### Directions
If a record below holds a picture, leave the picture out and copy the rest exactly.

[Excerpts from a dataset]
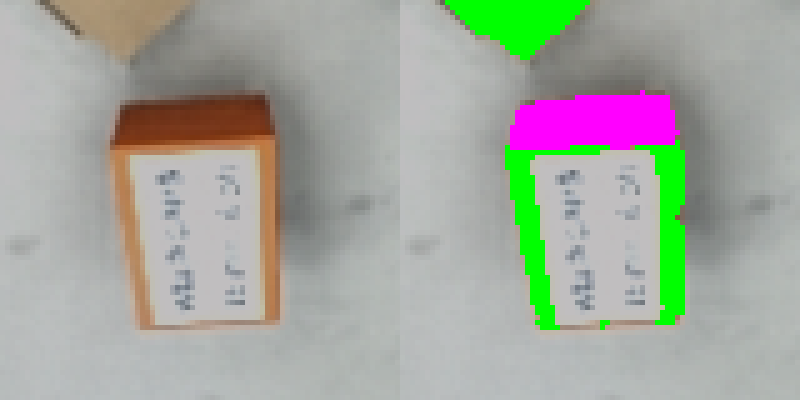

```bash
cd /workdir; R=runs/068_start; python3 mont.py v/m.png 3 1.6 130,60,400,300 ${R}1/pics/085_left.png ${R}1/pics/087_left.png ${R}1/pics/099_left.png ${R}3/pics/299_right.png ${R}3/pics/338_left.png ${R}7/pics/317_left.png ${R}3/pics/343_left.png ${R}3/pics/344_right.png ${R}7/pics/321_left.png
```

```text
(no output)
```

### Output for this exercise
```bash
cd /workdir; R=runs/068_start; python3 mont.py v/m.png 3 1.6 130,60,400,300 ${R}1/pics/085_left.png ${R}1/pics/087_left.png ${R}1/pics/099_left.png ${R}3/pics/299_right.png ${R}3/pics/338_left.png ${R}7/pics/317_left.png ${R}3/pics/343_left.png ${R}3/pics/344_right.png ${R}7/pics/321_left.png
```

```text
(no output)
```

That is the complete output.